I'm currently learning how to do Object Oriented programming (OO). What OO is I'll no doubt talk about at a later date, but for now it's enough to say that it's a more complicated way of creating computer programs than I am used to.

It's only in the last few weeks that I've actually programmed anything in OO, but depressingly its taken me about 2 years to get to this stage. What have I been doing in all that time? To begin with I had to become aware that this method of programming existed. Then I had to realise that it was worth learning; That was a big step, because it would be much easier to pass it over. Lots of people talk about the benefits of OO, but those opinions meant very little. I can program just fine without it. Indeed it took getting stuck to make me realise that this could be a way to go.

Finally I had to work out where to start. As a programmer you pick up a lot of new programming languages. A programming language is like a spoken language. "Tickle my armpit" in English versus "Tickle my armpit" in French is the same thing: words represent objects and actions, they're just different words, possibly in a different order. The principal is the same. Ask me to mime "Tickle my armpit" or sculpt it, then I'm on a new track. New concepts are involved. OO isn't a new language it's a new set of concepts. Look at a piece of OO code and although I can make guesses at what's happening I really don't have much of a clue. Things are being done for a purpose, but I don't know what that purpose is.

Where do you start to learn? To me there seem three ingredients: examples, concepts and experiments:

An example shows you how to achieve something, but just copying an example doesn't necessarily provide any understanding of the concepts that under pin it.

Take Flat Pack Furniture (FPF, lets keep the abbreviation count up). Great stuff - I built a table the other day. FPF instruction are usually step by step diagrams proceeded by a list of the parts you should have, but probably don't. 4 x screws, 8 x wooden pins, 3 x angle bits and 7 x tapered bolt things that swivel. To begin with you look at the pieces and wonder how this collection of pointless junk could ever constitute a table. Then you build. Lets dream the dream and pretend you get it right first time. Suddenly you understood what each of those parts do. It's obvious now why you need 7 x tapered bolt things; they join the flat bit of the table to legs. You know what they do and why.

You've made the table first time. You're feeling cocky. You decide build a flat pack chair. In light of the table you expect the seat to be held on with tapered bolt things, after all, it worked for the table. But no, the chair comes with 16 reversible self lubricated "L" pegs. They do the same job, but in a different way. If your desire was to become a furniture designer you then this could be a depressing moment. Some where there is a reason behind the two different methods for doing seemingly the same thing. Someone somewhere knows something you don't.

Imagine now that you use your table and chair experiences to designing and build a shed. It's probably a deathtrap waiting to happen, that's if you even manage to get started. Reversible self lubricated "L" pegs don't grow on trees, and I doubt you'll have any idea how to select, plane and mill a piece of wood.

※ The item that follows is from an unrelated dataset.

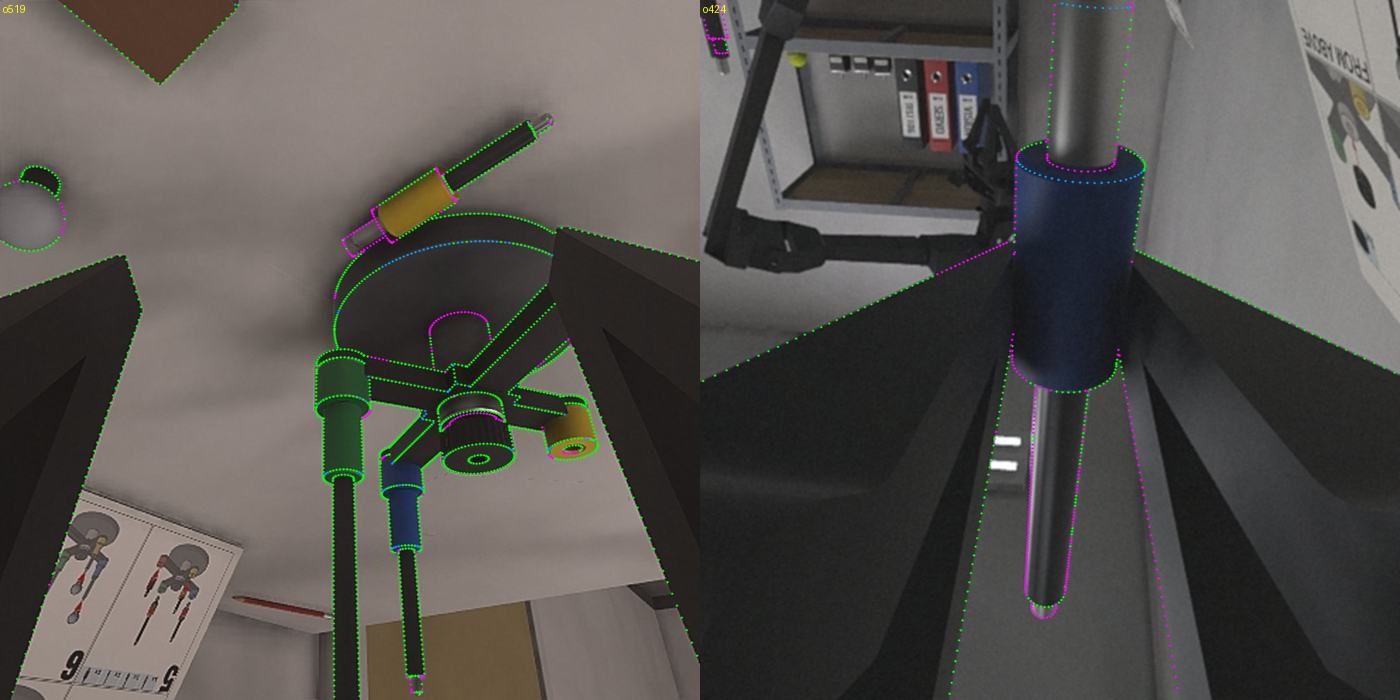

Lets move onto Concepts. These usually take the form of an open ended list of all the knowledge you need to understand a particular process. It can be an incredibly long and hard route.

I studied engineering at university. 4 very long years spent studying. I know (or did know) how to analyse both the static and dynamic stresses in materials under a range of loads. I know how to work out the sheering forces in a screw thread, can calculate the center of gravity of a large object, and the frictional forces exerted on a flat plane. With all that knowledge can I design and build you a table? Well yes probably. it would be 6 months of complex maths and planning. The study of wood types and selection, theories on tools and sawing. The textbooks would pile high (presumably on a table not unlike the one I was designing). The work involved would be disproportionate to the problem. It would be very boring and seemingly unnecessary to go to such lengths. (There's an Ikea in Edmonton).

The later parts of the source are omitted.